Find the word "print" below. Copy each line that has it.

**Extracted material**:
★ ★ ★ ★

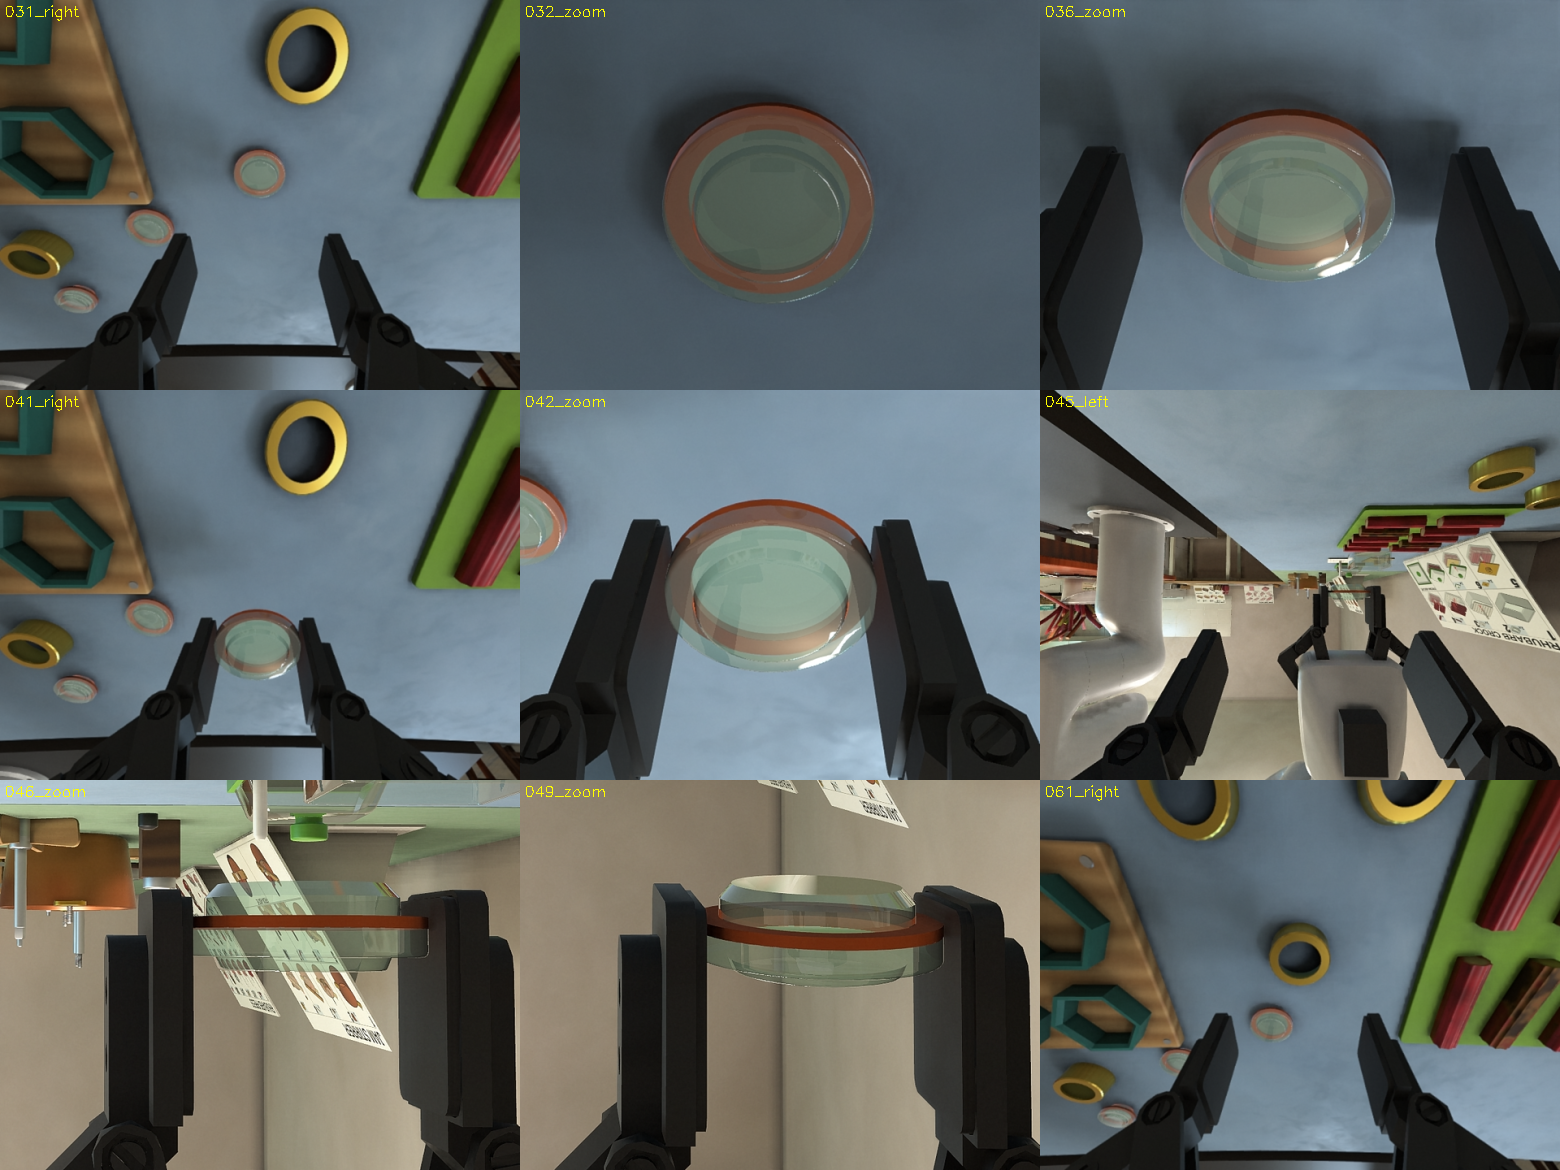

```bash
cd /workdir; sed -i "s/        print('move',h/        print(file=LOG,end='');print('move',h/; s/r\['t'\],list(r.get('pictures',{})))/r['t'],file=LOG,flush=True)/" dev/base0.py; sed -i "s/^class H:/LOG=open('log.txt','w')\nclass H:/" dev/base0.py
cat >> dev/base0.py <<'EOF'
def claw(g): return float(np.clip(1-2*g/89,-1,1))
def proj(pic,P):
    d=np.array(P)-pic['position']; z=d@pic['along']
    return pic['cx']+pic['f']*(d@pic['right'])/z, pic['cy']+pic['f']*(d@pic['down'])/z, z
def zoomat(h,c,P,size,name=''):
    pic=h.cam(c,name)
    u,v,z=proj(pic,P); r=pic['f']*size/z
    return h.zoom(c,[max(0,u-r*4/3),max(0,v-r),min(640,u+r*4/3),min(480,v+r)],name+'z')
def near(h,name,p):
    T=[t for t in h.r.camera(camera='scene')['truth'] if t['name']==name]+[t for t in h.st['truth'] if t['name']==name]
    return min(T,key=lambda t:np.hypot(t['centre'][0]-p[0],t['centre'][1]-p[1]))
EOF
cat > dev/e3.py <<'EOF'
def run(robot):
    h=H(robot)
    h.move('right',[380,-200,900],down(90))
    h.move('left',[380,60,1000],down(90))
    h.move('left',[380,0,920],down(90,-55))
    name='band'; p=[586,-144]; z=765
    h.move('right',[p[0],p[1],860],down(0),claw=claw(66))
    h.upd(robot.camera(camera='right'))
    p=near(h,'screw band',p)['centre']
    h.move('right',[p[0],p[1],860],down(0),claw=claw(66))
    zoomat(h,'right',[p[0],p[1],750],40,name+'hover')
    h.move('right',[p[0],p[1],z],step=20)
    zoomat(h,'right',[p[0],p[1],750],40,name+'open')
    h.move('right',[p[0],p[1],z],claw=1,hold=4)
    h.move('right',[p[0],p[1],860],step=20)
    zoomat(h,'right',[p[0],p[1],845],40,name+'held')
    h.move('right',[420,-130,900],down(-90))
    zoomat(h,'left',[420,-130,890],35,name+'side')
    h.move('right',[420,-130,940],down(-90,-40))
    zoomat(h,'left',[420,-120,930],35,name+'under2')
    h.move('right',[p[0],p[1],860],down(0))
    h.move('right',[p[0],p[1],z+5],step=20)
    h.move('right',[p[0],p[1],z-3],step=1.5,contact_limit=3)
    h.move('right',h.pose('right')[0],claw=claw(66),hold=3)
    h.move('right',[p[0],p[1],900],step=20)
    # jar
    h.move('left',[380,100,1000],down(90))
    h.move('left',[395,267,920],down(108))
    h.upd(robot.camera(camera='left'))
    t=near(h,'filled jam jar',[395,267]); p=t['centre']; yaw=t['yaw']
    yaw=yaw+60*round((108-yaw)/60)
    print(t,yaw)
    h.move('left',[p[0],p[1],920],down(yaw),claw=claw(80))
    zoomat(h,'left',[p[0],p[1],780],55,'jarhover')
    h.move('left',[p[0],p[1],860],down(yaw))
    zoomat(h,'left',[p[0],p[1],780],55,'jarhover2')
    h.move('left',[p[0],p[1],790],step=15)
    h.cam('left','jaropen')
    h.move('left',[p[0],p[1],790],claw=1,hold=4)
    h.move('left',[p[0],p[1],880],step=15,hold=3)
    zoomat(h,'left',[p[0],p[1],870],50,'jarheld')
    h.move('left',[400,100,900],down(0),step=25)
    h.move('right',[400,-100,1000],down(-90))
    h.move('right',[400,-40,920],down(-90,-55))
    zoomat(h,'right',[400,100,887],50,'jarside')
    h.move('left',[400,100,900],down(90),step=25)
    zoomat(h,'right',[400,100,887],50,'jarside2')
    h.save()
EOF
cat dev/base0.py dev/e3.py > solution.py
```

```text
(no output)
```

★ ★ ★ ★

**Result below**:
cd /workdir; sed -i "s/        print('move',h/        print(file=LOG,end='');print('move',h/; s/r\['t'\],list(r.get('pictures',{})))/r['t'],file=LOG,flush=True)/" dev/base0.py; sed -i "s/^class H:/LOG=open('log.txt','w')\nclass H:/" dev/base0.py
    print(t,yaw)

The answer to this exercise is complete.